People's actions always have premeditation in them, but not in the simplistic "now I set out to do this" mode. When I have talked to people who fell in love later in life than early 20s, they usually report that while they did not start desperately going "now I need to find a partner for my life" they had, sometimes gradually and sometimes more rapidly, changed their mindset about the issue and opened themselves up to the possibility both mentally and emotionally. I think those who engage in transgressive acts first start tearing down the boundaries around these acts--or in the case of a repeated pattern and cycle of the abused becoming a future abuser, have them taken down. But the footwork is there, I believe.
Of course, adulthood is a very fluid concept--I find strict definitions (statutory rape three months before someone's birthday, accepted a day after) ridiculous.
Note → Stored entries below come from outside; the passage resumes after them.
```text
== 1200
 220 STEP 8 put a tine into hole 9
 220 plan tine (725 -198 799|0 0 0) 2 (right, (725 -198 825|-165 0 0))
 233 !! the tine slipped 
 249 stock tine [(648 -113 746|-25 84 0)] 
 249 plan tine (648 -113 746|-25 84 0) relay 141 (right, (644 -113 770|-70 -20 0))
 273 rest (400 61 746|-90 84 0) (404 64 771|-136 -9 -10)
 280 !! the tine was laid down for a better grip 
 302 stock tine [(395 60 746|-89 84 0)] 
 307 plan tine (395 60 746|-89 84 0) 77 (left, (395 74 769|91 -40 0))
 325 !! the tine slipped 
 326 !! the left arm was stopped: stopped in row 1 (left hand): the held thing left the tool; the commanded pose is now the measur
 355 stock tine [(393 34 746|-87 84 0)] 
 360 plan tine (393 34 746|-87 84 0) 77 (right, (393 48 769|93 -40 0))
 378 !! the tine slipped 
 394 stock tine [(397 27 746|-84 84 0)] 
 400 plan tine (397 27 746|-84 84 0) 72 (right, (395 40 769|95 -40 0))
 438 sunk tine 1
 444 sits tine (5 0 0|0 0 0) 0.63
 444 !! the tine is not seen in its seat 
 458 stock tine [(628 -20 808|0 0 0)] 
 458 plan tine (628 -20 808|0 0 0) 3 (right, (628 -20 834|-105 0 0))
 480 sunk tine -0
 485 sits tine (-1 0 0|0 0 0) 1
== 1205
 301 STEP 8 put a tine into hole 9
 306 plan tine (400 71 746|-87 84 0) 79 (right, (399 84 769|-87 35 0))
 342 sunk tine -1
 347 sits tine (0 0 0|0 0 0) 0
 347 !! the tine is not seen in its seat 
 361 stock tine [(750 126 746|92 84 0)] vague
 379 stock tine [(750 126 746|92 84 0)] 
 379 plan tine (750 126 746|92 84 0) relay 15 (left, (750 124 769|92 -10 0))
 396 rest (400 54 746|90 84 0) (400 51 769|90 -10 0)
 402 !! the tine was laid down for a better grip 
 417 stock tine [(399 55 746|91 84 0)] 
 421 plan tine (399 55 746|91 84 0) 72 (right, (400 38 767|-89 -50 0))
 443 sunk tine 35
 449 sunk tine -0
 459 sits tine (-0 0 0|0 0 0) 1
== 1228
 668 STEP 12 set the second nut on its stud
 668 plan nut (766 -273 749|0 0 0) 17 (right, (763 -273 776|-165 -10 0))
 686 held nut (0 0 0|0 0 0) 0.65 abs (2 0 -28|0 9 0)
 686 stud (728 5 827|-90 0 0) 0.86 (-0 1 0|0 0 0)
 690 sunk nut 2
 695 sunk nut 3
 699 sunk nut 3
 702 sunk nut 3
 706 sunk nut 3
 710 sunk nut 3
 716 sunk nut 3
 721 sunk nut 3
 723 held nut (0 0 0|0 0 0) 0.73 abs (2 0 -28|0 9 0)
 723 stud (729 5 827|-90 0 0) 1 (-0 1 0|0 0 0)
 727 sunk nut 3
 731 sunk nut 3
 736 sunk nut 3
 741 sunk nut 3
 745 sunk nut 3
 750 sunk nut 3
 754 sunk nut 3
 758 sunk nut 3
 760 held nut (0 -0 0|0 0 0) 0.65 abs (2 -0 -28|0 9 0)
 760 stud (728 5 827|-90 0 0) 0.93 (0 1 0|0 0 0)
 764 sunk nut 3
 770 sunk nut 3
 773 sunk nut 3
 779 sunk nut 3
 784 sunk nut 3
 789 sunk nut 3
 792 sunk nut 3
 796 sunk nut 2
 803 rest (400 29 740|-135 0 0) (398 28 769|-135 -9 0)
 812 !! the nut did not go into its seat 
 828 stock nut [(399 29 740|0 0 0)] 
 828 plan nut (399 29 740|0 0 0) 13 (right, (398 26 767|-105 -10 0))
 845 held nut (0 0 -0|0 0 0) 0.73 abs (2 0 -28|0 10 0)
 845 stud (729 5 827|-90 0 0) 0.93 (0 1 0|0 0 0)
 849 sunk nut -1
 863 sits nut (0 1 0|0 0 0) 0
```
I remember myself very well when I was a 12-year old boy, and if someone I found sexy had approached me then, it absolutely would not have been abuse or manipulation. But that's because I know what my own state of mind was. If somebody had approached me, would he be deemed sick? Judging in general, I'd say yes. Speaking of my particular case, and assuming I had let him known I was open to that, I'd say no. But what 12 year old is so bold?
Yet the problem with MJ is that he was an out of this world mega icon approaching these children (and their families) in a completely different context: enter my universe of music, and Neverland, and theme park on the premises, and the whole world adoring me. Even if there was no sexual abuse, I don't know how that could ever be a real child-adult friendship because the adult was not real: he was a projection of multiple apparatus.